Stupid Republican Tricks: New Deal Edition (UPDATED)

Original Link: http://democrashield.com/2009/02/02/stupid-republican-tricks-new-deal-edition/

It has become a common trope among conservatives that the New Deal “failed”–that is to say, it didn’t really fix the Great Depression and may have actually prolonged it. According to this line of thinking, it was really World War II that solved the Great Depression.

The “New Deal failed” argument is being used to argue the economic stimulus package, basically asserting that, if massive government spending didn’t work then, it probably won’t work now, so we should find some other way to resolve our economic crisis.

First, did the New Deal actually fail, or is this argument just a smokescreen being used to undermine an economic stimulus bill that Republicans don’t like? Even if you go by these figures from the right-wing Heritage Foundation, you see that unemployment drops by more than 57% between when FDR implements the first New Deal and when the U.S. enters World War II. Considering that the New Deal was a program designed to create jobs and reduce the massive unemployment rate, it’s hard to imagine how that would constitute a failure.

But what bothers me more is the WWII part of this argument, because it just doesn’t make any sense. Economically, what was the Second World War but a massive government spending program that absolutely dwarfed the New Deal in terms of cost? I mean, that’s how World War II helped the economy–it led to the government investing unprecedented amounts of money in the war effort. Millions of new jobs were created, particularly in the manufacturing sector, where America was suddenly producing everything from military uniforms to bullets to tanks and bombers.Plus, the millions of soldiers deployed in the war effort were sustained by federal spending, since the government paid for everything from the food they ate to the clothes they wore.

You can’t deny that World War II was a far bigger government spending program than the New Deal–at the time, the war effort cost $288 billion while the New Deal cost just $32 billion. In today’s dollars, WWII cost $3.6 trillion while the New Deal cost just $500 billion. And not only was the Second World War massive government spending, it was massive deficit spending; between 1941 and 1945, adjusted for inflation, the national debt quintupled.

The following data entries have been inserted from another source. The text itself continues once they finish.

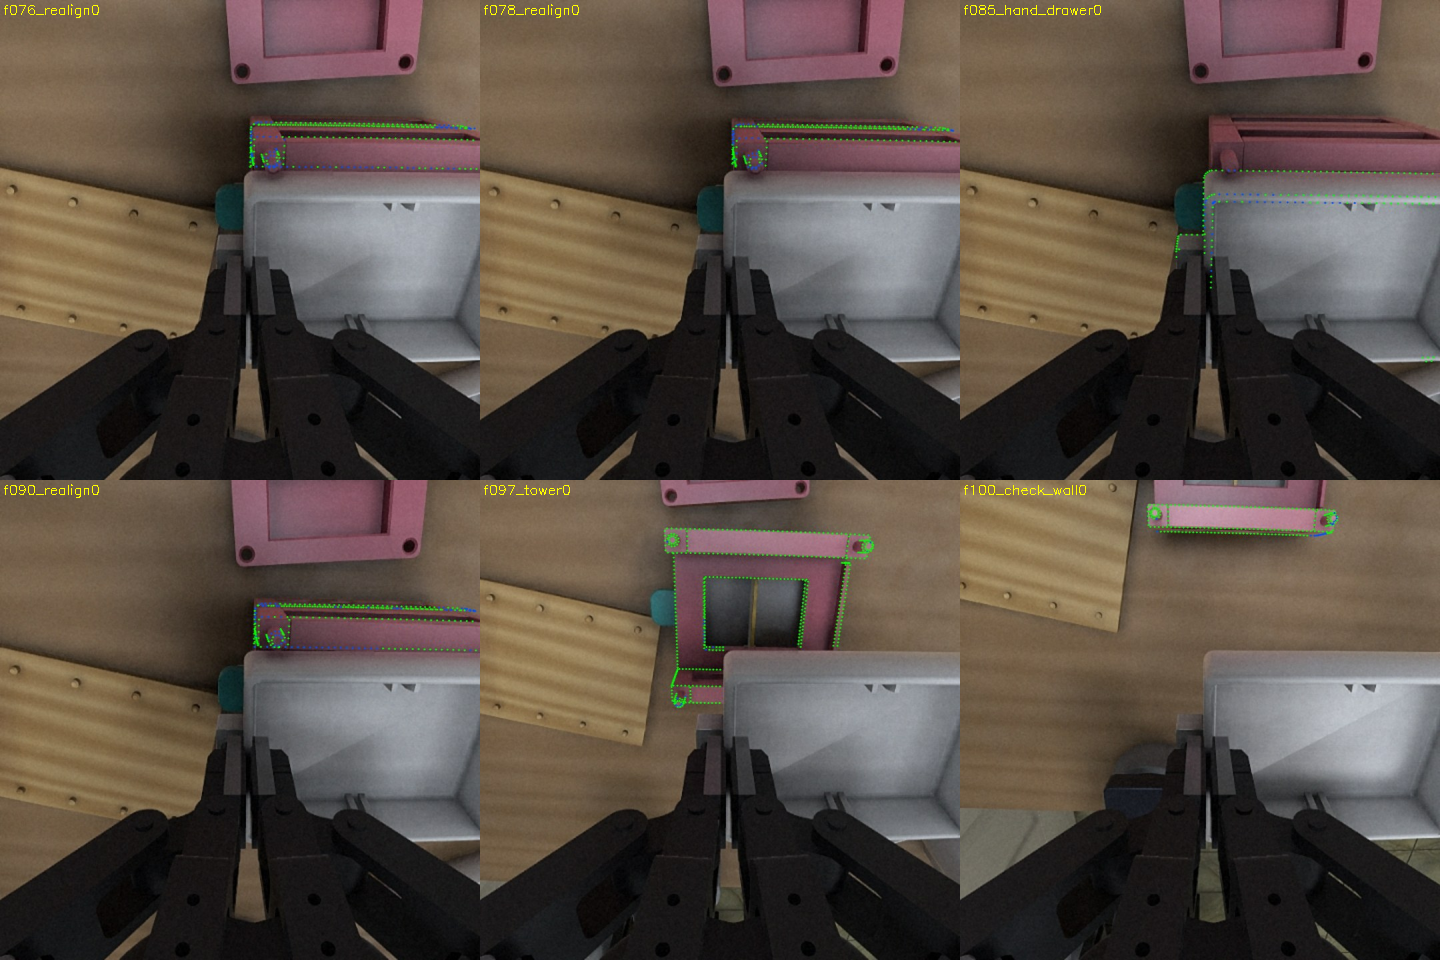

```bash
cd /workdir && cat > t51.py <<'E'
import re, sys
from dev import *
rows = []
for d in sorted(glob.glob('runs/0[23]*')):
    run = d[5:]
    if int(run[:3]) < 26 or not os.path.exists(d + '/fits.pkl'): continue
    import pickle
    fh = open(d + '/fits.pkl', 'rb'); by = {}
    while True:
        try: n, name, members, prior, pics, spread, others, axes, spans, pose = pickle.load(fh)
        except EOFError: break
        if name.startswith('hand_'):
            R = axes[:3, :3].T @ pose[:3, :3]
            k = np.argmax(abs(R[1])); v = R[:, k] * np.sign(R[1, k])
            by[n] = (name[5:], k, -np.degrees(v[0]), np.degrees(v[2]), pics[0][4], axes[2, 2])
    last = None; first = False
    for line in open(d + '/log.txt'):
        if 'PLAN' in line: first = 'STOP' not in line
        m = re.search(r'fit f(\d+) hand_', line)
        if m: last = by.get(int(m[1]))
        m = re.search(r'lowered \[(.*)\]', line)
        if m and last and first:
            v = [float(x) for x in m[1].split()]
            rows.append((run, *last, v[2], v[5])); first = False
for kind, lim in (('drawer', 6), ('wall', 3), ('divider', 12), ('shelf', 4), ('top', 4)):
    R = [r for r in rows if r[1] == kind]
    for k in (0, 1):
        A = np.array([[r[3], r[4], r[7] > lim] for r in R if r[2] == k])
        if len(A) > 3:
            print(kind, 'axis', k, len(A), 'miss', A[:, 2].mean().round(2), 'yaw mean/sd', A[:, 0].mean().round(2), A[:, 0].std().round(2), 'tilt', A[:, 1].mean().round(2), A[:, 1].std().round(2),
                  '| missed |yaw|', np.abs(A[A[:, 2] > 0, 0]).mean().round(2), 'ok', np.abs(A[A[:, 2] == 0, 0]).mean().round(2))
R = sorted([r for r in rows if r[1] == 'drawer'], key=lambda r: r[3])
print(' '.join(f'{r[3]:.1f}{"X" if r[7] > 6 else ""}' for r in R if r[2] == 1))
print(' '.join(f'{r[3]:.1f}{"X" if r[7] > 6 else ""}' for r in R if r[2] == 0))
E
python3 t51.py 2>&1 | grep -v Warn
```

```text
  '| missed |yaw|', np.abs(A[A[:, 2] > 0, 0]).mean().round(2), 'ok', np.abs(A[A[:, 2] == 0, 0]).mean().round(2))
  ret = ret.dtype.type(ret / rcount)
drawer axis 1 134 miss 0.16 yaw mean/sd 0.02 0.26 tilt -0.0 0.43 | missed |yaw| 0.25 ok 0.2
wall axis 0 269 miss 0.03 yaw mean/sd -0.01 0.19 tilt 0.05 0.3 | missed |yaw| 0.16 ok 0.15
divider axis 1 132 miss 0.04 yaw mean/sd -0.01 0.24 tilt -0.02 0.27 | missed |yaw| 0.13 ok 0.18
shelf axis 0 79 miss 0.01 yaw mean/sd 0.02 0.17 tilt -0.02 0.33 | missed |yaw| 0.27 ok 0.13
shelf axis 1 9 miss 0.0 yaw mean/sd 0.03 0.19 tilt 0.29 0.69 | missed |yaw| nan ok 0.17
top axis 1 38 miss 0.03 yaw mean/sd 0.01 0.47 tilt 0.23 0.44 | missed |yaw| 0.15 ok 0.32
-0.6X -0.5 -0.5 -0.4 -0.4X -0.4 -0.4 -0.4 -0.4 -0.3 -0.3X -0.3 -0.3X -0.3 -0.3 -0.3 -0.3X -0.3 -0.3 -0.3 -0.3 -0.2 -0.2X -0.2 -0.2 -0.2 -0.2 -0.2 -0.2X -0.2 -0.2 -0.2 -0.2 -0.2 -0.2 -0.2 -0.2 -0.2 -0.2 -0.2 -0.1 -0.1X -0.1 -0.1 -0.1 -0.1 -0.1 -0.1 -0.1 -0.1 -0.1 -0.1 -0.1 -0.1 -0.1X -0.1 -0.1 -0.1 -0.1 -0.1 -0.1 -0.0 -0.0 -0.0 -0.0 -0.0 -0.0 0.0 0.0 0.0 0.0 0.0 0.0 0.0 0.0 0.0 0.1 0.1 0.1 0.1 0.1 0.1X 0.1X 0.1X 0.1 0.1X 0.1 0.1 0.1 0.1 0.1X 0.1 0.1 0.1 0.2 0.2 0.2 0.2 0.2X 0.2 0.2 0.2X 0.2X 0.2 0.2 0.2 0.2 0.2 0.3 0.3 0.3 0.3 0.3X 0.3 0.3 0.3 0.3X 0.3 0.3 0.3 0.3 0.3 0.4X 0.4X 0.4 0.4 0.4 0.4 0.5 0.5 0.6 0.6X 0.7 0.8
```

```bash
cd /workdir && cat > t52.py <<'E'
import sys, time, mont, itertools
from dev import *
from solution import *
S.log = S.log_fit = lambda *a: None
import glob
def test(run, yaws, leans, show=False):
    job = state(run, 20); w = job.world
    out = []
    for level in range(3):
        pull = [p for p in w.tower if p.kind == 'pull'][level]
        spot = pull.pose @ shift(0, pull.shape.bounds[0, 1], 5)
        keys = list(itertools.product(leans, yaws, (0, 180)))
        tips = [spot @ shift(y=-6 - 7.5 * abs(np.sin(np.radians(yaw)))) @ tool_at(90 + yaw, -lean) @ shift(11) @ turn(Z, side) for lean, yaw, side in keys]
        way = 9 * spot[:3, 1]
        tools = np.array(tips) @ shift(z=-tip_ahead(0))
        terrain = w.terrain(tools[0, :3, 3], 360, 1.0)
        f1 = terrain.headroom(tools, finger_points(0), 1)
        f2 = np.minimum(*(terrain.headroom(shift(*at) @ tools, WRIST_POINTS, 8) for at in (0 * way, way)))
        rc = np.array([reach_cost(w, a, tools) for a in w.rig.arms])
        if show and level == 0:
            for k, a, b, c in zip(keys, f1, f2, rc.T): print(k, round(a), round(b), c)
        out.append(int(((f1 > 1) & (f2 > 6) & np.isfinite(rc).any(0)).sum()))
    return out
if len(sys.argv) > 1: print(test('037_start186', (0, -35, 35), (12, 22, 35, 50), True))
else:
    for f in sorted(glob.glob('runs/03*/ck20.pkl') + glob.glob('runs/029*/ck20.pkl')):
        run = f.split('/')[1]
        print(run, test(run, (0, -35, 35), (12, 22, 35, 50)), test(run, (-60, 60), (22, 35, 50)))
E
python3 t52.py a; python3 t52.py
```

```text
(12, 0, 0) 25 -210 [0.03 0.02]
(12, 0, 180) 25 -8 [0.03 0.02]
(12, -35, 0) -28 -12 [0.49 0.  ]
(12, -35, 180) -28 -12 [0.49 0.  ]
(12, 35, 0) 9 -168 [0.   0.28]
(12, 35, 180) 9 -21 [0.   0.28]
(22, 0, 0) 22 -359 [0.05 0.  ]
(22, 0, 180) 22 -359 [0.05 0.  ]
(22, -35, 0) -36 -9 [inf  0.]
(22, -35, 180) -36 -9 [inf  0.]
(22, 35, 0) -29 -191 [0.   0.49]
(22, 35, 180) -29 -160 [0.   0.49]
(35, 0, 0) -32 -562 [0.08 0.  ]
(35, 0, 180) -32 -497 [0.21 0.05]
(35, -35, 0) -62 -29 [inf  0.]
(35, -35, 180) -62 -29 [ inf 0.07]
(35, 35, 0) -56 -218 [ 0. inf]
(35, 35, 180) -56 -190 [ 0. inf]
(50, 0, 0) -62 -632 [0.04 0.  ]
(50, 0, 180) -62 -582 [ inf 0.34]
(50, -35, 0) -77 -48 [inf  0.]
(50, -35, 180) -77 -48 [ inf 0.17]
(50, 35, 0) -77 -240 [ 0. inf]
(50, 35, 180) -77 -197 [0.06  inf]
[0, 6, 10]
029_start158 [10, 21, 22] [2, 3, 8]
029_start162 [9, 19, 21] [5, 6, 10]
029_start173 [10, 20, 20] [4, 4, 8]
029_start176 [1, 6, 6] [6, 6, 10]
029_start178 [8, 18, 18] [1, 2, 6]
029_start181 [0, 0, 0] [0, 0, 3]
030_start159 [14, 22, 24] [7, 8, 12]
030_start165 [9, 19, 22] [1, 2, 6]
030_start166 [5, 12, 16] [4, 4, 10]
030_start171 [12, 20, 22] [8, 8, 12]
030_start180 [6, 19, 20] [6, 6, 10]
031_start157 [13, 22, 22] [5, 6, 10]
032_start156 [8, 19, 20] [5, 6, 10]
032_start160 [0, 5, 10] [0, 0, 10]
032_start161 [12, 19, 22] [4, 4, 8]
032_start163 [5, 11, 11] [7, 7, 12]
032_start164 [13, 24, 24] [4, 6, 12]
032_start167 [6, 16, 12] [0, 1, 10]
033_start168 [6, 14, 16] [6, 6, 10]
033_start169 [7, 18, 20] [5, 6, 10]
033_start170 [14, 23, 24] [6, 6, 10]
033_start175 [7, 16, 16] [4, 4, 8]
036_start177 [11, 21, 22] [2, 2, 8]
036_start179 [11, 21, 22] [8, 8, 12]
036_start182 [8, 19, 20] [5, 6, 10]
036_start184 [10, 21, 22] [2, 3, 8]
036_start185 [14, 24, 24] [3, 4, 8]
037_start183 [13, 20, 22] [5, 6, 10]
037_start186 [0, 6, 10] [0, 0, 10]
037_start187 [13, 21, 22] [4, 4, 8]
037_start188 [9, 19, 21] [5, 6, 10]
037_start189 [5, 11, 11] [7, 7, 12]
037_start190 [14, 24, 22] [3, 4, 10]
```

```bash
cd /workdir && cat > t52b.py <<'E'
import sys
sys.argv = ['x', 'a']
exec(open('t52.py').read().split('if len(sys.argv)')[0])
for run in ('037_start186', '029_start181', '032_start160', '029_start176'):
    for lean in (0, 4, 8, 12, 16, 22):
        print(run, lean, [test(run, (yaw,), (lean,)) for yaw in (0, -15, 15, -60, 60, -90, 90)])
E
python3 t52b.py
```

So when conservatives argue that the New Deal didn’t fix the economy but World War II did, they’re actually saying that the massive government spending program did more good for the economy than the smaller government spending program. They have no trouble arguing that it took the equivalent of $3.6 trillion in government spending to fix the Great Depression, yet are balking at an $800 billion economic stimulus package today.

I agree that the New Deal didn’t fix the Great Depression and that it took the WWII war effort to really end the crisis. But that argument contends that we should be spending more money to fix this crisis, not less; I worry that our $800 billion stimulus package isn’t enough, not that it will be too much. And, despite what conservatives may argue, history isn’t on their side here.

UPDATE: Nobel laureate Paul Krugman has more about the conservative “New Deal failed” delusion:

Net stimulus of around 3 percent of GDP — not much, when you’ve got a 42 percent output gap. FDR might have been more of a Keynesian if Keynesian economics had existed — The General Theory wasn’t published until 1936. Note in particular that in 1937-38 FDR was persuaded to do the “responsible” thing and cut back — and that’s what led to the bad year in 1938, which to the WSJ crowd defines the New Deal.

Implications for Obama: be inspired by FDR, but don’t imitate him slavishly. In particular, your economic policy should be bolder, not more cautious.